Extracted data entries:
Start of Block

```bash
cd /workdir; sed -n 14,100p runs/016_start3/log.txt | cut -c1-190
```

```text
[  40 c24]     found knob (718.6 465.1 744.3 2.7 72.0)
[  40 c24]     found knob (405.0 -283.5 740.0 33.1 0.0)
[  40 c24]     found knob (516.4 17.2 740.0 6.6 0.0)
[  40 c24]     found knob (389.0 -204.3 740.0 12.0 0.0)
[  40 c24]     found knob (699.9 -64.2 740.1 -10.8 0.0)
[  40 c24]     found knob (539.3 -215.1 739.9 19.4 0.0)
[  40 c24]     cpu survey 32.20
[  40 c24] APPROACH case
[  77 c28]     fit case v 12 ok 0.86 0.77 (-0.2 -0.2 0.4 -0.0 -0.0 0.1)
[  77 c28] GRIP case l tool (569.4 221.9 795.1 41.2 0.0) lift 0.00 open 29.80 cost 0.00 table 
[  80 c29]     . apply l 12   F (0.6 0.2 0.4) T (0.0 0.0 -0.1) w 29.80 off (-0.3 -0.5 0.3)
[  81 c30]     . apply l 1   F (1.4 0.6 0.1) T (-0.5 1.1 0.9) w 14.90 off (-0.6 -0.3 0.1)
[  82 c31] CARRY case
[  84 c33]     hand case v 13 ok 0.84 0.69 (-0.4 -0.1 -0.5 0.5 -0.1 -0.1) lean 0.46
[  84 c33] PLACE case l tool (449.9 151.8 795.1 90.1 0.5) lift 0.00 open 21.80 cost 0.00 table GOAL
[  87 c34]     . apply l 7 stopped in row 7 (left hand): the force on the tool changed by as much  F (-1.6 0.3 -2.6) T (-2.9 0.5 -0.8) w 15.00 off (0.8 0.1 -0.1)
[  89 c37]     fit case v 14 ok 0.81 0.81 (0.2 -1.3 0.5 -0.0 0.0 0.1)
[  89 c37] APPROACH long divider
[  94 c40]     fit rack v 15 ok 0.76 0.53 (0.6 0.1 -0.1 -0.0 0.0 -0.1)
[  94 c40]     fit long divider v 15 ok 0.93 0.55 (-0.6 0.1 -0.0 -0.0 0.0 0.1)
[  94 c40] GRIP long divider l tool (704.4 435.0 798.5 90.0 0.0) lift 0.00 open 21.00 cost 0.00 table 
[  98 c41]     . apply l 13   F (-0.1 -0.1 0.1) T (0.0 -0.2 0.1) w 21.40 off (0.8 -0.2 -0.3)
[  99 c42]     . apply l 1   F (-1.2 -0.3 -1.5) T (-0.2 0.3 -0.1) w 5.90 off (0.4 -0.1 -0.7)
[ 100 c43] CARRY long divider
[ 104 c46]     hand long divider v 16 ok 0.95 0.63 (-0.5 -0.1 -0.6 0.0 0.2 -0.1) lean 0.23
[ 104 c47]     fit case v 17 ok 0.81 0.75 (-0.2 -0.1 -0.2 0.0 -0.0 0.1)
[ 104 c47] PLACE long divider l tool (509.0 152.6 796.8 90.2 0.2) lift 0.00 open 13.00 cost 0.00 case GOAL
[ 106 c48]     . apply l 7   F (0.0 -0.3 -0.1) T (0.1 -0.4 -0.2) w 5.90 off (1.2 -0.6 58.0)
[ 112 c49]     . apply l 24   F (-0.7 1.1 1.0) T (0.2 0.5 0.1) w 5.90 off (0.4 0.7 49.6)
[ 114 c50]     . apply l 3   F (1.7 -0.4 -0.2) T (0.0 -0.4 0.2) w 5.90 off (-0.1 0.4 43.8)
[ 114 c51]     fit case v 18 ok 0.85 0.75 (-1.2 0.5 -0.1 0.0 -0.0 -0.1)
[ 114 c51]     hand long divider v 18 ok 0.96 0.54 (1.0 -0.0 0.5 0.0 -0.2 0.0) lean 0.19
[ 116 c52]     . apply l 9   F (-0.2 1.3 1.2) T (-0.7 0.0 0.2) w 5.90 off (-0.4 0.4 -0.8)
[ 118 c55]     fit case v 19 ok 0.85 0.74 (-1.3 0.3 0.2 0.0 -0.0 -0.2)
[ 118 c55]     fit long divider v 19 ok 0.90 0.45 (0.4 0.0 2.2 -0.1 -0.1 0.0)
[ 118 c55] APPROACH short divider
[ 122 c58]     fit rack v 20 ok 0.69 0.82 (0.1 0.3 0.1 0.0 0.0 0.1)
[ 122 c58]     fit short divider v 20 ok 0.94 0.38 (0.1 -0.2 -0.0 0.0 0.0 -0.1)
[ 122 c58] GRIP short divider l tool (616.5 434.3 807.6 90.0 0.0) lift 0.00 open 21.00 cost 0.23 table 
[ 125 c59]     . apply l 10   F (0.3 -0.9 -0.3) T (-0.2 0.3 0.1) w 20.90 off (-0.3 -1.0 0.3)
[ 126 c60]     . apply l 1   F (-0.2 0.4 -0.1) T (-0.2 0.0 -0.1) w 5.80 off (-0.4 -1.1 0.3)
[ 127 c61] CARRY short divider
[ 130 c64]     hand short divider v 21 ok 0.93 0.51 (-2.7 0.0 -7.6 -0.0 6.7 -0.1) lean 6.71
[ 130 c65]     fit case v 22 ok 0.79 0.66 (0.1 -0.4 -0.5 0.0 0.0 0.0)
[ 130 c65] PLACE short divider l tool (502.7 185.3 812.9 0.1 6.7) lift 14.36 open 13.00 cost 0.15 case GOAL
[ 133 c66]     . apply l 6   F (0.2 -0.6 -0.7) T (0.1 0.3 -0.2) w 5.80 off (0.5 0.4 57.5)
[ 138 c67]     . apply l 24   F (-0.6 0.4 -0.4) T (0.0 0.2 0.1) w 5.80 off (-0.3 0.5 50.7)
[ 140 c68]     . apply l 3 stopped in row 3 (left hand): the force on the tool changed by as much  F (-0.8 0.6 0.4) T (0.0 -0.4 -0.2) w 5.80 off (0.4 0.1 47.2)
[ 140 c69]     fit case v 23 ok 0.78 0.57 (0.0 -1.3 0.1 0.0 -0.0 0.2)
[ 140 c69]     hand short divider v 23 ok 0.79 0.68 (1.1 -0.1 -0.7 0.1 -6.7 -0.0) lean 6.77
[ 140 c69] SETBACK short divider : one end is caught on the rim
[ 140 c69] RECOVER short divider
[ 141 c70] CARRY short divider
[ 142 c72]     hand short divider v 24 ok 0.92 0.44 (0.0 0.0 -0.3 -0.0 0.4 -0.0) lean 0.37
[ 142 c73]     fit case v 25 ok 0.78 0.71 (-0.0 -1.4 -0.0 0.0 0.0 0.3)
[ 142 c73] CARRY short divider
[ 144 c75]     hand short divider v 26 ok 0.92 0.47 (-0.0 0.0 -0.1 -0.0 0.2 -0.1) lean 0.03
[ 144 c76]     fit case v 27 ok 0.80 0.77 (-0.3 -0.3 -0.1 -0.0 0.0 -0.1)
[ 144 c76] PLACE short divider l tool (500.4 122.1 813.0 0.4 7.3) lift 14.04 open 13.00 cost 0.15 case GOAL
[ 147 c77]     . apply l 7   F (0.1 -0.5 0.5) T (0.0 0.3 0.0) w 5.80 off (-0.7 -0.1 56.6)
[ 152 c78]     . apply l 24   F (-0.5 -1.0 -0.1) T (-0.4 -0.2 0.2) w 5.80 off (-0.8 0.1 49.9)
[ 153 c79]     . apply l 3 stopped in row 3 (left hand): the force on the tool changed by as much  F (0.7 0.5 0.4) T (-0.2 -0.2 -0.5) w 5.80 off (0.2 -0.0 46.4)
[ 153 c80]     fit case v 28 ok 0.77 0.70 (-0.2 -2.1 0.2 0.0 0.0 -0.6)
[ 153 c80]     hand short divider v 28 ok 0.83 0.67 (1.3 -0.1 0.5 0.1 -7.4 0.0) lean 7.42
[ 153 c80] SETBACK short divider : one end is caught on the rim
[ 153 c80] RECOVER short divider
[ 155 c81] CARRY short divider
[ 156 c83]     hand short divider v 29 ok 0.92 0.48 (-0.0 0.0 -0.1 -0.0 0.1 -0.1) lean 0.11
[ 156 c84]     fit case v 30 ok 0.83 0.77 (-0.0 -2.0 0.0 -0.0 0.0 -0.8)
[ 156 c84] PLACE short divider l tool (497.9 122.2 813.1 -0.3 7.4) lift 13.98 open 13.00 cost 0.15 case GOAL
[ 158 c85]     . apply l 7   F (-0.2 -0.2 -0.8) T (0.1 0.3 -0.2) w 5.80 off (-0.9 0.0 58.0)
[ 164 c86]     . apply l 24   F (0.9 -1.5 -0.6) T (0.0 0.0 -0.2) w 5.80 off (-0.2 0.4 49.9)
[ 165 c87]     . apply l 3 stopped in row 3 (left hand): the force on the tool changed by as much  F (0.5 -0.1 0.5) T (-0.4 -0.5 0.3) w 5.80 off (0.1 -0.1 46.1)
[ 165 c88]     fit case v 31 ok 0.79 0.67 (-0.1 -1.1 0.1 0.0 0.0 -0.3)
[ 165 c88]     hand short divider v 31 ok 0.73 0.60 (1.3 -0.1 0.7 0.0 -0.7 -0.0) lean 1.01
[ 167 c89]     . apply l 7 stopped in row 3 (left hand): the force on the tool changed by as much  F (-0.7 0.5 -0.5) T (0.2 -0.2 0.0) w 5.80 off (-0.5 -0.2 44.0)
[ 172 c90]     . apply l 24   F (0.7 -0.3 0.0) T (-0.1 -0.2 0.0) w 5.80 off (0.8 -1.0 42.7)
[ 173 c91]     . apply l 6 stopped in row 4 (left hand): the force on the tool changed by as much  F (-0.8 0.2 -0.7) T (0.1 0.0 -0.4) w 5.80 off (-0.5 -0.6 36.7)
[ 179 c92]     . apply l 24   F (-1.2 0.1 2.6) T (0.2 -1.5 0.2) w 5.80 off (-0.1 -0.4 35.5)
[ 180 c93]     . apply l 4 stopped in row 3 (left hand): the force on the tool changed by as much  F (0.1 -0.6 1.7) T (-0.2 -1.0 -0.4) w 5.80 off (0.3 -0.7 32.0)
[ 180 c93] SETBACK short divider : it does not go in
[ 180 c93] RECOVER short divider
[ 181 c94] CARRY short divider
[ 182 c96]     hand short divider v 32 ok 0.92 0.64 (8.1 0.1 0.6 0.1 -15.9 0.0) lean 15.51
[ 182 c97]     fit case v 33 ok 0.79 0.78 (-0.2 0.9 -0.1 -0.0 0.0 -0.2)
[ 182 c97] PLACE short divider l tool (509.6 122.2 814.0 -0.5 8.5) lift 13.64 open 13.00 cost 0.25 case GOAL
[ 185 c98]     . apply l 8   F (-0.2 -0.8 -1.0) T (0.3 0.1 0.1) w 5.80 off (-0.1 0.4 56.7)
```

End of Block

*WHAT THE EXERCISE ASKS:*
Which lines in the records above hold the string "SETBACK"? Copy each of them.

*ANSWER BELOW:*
[ 140 c69] SETBACK short divider : one end is caught on the rim
[ 153 c80] SETBACK short divider : one end is caught on the rim
[ 180 c93] SETBACK short divider : it does not go in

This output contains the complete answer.